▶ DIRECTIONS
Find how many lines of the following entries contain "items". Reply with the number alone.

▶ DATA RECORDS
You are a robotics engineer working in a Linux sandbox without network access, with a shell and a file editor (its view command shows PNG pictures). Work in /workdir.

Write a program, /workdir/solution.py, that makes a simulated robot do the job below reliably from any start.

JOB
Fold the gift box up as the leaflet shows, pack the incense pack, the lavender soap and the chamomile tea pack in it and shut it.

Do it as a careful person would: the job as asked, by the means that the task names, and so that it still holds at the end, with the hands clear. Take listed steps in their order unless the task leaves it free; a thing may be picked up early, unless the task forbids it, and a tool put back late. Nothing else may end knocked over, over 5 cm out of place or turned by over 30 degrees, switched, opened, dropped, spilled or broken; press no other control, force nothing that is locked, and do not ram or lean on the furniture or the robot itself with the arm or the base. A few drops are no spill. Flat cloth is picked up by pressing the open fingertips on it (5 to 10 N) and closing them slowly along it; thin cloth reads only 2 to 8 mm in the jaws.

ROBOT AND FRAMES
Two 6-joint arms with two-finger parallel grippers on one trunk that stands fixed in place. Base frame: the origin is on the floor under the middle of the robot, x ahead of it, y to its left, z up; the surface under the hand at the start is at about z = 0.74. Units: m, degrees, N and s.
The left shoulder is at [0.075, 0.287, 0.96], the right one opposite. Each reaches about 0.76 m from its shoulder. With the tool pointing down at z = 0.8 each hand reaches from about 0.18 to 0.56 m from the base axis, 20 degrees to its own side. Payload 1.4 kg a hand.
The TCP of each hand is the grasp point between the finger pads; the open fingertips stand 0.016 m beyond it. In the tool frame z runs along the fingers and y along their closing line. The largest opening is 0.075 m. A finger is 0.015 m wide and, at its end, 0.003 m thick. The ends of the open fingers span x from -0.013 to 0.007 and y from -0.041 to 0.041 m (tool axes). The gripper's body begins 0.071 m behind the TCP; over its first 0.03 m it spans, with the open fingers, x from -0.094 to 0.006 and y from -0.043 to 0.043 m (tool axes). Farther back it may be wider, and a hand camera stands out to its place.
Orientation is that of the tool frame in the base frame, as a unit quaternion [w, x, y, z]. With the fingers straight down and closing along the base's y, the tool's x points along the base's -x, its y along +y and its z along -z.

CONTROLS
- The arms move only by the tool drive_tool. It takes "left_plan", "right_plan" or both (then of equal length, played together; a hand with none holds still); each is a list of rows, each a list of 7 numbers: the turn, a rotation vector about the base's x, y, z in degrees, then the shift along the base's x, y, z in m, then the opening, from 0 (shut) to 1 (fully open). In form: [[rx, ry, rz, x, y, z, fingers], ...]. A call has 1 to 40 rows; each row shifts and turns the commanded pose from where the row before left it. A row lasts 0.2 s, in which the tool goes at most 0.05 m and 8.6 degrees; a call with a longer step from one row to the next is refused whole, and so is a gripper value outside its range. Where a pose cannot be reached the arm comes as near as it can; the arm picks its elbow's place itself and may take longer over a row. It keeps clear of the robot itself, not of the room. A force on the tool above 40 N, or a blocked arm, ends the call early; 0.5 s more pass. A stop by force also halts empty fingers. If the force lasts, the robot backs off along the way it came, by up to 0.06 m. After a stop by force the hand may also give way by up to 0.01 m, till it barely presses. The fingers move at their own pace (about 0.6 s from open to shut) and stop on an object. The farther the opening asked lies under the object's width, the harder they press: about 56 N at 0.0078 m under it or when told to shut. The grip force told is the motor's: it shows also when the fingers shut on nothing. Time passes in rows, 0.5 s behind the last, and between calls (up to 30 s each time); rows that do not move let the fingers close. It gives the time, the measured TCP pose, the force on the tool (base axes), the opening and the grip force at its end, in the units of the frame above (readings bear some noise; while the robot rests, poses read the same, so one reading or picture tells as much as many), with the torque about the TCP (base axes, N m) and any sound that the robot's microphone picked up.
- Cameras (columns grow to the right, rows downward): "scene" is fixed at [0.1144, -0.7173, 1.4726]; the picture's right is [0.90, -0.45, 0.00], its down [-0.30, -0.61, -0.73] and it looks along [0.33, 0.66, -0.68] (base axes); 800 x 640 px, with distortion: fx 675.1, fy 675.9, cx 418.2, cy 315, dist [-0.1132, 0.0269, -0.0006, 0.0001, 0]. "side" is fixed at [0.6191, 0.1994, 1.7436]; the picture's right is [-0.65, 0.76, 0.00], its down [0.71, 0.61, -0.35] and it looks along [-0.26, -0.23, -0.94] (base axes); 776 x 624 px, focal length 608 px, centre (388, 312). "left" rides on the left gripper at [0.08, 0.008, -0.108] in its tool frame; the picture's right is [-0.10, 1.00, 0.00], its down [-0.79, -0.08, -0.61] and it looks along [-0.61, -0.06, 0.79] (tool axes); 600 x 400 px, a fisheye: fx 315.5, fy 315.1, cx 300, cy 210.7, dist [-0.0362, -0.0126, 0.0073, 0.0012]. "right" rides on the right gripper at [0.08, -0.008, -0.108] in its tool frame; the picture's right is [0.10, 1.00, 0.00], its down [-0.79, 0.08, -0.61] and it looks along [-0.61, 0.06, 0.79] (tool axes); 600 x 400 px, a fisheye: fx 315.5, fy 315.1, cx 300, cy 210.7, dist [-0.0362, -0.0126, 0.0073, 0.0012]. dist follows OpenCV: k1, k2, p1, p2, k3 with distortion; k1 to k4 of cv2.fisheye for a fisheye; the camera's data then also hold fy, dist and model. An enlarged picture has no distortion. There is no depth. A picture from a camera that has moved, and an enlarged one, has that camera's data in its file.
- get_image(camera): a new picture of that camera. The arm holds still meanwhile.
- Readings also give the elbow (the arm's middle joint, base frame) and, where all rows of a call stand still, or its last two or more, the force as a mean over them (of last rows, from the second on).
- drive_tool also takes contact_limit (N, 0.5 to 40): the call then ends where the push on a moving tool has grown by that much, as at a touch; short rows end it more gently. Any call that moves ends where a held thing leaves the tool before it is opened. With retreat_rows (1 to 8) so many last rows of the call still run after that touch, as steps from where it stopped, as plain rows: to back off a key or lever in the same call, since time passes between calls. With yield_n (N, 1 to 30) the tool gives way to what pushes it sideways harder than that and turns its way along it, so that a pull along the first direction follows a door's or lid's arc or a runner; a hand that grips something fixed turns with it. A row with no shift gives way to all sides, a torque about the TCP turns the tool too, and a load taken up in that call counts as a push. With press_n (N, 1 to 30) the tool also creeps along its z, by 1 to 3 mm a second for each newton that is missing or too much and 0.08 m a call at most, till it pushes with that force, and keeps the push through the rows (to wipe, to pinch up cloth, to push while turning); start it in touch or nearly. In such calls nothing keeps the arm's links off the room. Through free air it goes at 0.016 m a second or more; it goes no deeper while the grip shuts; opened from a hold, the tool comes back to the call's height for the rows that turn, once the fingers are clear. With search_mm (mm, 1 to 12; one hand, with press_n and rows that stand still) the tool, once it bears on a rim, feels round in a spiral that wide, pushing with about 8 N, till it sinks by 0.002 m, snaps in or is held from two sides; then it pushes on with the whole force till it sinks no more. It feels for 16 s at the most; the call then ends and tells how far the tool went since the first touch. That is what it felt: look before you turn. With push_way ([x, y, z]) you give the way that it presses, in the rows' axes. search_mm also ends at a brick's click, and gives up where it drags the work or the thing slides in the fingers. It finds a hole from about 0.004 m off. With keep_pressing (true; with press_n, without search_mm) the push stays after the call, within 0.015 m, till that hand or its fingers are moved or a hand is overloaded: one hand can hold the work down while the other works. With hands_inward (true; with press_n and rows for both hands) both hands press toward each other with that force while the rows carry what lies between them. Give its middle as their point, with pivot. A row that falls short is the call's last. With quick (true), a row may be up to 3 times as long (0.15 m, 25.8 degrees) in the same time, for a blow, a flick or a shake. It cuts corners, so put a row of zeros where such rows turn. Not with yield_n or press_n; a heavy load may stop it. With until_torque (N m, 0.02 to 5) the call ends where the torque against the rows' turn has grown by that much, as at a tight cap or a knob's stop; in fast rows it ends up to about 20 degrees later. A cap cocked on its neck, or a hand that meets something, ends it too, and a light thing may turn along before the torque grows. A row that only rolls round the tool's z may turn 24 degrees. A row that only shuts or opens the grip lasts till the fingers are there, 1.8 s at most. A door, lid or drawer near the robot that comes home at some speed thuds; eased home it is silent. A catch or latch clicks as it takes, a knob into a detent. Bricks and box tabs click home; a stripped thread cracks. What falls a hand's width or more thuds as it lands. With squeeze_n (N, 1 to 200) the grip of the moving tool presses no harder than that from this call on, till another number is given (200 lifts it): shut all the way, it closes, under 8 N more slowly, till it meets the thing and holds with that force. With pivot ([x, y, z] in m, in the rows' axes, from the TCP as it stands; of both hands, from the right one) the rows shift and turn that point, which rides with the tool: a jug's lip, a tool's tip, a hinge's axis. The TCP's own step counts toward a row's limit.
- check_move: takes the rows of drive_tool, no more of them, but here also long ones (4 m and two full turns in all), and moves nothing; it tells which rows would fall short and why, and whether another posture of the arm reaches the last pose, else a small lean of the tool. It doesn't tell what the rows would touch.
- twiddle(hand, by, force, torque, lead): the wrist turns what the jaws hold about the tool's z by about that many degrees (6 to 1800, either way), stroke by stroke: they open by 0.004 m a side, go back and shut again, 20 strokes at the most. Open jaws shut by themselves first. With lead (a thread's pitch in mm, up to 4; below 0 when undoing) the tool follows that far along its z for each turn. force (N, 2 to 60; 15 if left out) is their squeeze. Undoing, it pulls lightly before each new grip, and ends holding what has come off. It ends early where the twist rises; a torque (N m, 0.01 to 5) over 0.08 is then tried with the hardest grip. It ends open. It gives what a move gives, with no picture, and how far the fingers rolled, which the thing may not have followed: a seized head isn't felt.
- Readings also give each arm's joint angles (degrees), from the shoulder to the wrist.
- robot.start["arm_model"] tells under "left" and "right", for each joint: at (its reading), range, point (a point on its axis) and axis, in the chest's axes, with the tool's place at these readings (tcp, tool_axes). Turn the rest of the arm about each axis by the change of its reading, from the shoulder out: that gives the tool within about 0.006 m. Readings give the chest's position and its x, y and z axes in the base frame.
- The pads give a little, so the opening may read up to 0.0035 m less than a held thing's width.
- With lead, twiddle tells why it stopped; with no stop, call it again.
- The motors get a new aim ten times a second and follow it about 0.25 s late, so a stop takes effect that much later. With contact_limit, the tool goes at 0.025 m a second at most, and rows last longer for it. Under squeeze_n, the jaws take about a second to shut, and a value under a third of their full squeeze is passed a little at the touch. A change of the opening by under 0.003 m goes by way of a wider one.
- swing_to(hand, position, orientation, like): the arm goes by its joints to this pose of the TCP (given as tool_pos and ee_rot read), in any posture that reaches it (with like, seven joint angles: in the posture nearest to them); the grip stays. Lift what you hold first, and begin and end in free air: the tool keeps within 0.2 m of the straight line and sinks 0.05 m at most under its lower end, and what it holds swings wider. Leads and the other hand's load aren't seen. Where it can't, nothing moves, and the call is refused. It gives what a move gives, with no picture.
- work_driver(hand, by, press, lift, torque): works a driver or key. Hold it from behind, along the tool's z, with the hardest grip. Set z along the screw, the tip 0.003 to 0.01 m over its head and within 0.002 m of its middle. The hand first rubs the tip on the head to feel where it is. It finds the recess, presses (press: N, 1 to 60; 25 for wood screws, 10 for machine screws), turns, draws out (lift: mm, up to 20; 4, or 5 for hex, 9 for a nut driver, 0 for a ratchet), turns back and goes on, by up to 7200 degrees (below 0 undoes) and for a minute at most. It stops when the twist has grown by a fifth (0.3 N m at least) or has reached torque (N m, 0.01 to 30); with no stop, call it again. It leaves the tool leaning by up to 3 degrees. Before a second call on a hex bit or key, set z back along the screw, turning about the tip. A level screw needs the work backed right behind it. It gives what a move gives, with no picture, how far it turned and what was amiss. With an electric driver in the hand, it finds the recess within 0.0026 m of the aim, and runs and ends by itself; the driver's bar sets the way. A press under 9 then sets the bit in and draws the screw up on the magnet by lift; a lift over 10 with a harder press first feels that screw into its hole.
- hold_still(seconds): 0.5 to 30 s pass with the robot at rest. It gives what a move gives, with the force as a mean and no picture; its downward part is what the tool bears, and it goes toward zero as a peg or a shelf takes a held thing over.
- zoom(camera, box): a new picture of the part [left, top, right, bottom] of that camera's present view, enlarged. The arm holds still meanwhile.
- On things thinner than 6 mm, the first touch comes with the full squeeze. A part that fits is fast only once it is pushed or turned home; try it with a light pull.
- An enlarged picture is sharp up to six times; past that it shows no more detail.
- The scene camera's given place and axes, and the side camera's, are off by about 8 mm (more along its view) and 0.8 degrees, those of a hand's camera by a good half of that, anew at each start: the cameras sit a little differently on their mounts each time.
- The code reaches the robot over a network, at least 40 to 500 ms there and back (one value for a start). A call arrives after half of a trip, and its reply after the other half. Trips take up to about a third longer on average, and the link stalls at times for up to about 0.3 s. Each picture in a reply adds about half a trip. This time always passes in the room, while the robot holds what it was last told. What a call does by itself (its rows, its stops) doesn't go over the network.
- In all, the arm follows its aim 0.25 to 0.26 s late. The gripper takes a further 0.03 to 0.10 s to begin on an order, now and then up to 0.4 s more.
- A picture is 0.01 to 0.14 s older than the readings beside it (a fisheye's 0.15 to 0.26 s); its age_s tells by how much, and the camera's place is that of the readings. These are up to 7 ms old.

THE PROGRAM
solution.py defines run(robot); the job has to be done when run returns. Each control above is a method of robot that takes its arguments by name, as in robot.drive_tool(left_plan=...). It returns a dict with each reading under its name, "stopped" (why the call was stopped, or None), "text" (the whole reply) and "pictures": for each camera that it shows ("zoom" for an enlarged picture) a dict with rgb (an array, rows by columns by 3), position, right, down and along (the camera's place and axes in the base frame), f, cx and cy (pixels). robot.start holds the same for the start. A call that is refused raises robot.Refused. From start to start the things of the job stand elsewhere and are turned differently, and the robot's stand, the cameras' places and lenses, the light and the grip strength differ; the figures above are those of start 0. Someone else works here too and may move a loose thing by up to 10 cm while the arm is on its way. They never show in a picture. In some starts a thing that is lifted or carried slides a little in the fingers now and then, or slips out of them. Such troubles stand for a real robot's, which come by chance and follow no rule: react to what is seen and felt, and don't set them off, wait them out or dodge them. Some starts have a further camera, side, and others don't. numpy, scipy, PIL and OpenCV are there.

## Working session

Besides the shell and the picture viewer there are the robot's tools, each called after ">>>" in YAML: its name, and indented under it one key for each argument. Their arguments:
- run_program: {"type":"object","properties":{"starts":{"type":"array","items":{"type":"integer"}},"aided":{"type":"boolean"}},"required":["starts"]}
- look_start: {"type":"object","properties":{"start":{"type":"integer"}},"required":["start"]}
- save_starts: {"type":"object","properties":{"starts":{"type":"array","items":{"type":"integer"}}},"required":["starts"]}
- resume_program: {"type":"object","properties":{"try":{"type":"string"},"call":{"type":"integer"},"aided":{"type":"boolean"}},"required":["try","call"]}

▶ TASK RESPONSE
2